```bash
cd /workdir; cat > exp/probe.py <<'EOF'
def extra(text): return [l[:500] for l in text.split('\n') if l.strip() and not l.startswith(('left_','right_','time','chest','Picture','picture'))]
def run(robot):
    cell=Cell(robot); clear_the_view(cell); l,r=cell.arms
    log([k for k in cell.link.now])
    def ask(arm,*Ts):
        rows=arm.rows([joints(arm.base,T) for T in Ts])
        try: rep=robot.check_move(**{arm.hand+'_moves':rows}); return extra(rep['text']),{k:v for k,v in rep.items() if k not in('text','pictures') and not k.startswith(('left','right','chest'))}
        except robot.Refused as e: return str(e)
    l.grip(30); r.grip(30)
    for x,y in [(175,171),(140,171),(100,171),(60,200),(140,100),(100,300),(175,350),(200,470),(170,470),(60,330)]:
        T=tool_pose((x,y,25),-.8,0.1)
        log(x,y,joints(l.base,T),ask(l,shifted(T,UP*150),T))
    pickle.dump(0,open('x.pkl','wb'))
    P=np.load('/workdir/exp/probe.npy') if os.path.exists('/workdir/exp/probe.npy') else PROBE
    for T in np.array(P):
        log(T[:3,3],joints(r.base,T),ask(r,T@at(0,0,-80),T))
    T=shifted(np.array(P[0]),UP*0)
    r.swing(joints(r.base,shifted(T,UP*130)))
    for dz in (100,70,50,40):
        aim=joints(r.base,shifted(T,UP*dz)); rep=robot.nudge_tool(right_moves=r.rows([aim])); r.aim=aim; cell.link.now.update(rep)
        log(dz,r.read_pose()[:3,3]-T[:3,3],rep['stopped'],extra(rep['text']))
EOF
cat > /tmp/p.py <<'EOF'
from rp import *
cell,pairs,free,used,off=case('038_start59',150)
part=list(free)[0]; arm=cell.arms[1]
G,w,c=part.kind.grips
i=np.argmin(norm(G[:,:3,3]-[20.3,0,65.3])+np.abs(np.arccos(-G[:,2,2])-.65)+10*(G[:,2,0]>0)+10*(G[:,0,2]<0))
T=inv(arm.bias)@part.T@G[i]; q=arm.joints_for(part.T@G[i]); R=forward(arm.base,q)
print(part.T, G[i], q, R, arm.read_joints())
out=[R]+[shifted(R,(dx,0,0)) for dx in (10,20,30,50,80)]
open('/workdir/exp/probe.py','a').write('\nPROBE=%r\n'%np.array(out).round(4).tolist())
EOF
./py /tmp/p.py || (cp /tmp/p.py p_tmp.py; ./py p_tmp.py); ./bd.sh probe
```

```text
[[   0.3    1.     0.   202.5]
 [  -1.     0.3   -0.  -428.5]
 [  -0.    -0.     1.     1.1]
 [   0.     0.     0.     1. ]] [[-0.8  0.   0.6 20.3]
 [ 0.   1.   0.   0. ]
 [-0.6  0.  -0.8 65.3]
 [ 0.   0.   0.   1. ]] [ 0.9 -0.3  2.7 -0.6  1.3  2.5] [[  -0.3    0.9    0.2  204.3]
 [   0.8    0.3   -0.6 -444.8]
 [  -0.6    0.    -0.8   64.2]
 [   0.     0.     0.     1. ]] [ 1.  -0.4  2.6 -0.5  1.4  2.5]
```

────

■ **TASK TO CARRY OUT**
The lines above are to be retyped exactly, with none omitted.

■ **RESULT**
```bash
cd /workdir; cat > exp/probe.py <<'EOF'
def extra(text): return [l[:500] for l in text.split('\n') if l.strip() and not l.startswith(('left_','right_','time','chest','Picture','picture'))]
def run(robot):
    cell=Cell(robot); clear_the_view(cell); l,r=cell.arms
    log([k for k in cell.link.now])
    def ask(arm,*Ts):
        rows=arm.rows([joints(arm.base,T) for T in Ts])
        try: rep=robot.check_move(**{arm.hand+'_moves':rows}); return extra(rep['text']),{k:v for k,v in rep.items() if k not in('text','pictures') and not k.startswith(('left','right','chest'))}
        except robot.Refused as e: return str(e)
    l.grip(30); r.grip(30)
    for x,y in [(175,171),(140,171),(100,171),(60,200),(140,100),(100,300),(175,350),(200,470),(170,470),(60,330)]:
        T=tool_pose((x,y,25),-.8,0.1)
        log(x,y,joints(l.base,T),ask(l,shifted(T,UP*150),T))
    pickle.dump(0,open('x.pkl','wb'))
    P=np.load('/workdir/exp/probe.npy') if os.path.exists('/workdir/exp/probe.npy') else PROBE
    for T in np.array(P):
        log(T[:3,3],joints(r.base,T),ask(r,T@at(0,0,-80),T))
    T=shifted(np.array(P[0]),UP*0)
    r.swing(joints(r.base,shifted(T,UP*130)))
    for dz in (100,70,50,40):
        aim=joints(r.base,shifted(T,UP*dz)); rep=robot.nudge_tool(right_moves=r.rows([aim])); r.aim=aim; cell.link.now.update(rep)
        log(dz,r.read_pose()[:3,3]-T[:3,3],rep['stopped'],extra(rep['text']))
EOF
cat > /tmp/p.py <<'EOF'
from rp import *
cell,pairs,free,used,off=case('038_start59',150)
part=list(free)[0]; arm=cell.arms[1]
G,w,c=part.kind.grips
i=np.argmin(norm(G[:,:3,3]-[20.3,0,65.3])+np.abs(np.arccos(-G[:,2,2])-.65)+10*(G[:,2,0]>0)+10*(G[:,0,2]<0))
T=inv(arm.bias)@part.T@G[i]; q=arm.joints_for(part.T@G[i]); R=forward(arm.base,q)
print(part.T, G[i], q, R, arm.read_joints())
out=[R]+[shifted(R,(dx,0,0)) for dx in (10,20,30,50,80)]
open('/workdir/exp/probe.py','a').write('\nPROBE=%r\n'%np.array(out).round(4).tolist())
EOF
./py /tmp/p.py || (cp /tmp/p.py p_tmp.py; ./py p_tmp.py); ./bd.sh probe
```

```text
[[   0.3    1.     0.   202.5]
 [  -1.     0.3   -0.  -428.5]
 [  -0.    -0.     1.     1.1]
 [   0.     0.     0.     1. ]] [[-0.8  0.   0.6 20.3]
 [ 0.   1.   0.   0. ]
 [-0.6  0.  -0.8 65.3]
 [ 0.   0.   0.   1. ]] [ 0.9 -0.3  2.7 -0.6  1.3  2.5] [[  -0.3    0.9    0.2  204.3]
 [   0.8    0.3   -0.6 -444.8]
 [  -0.6    0.    -0.8   64.2]
 [   0.     0.     0.     1. ]] [ 1.  -0.4  2.6 -0.5  1.4  2.5]
```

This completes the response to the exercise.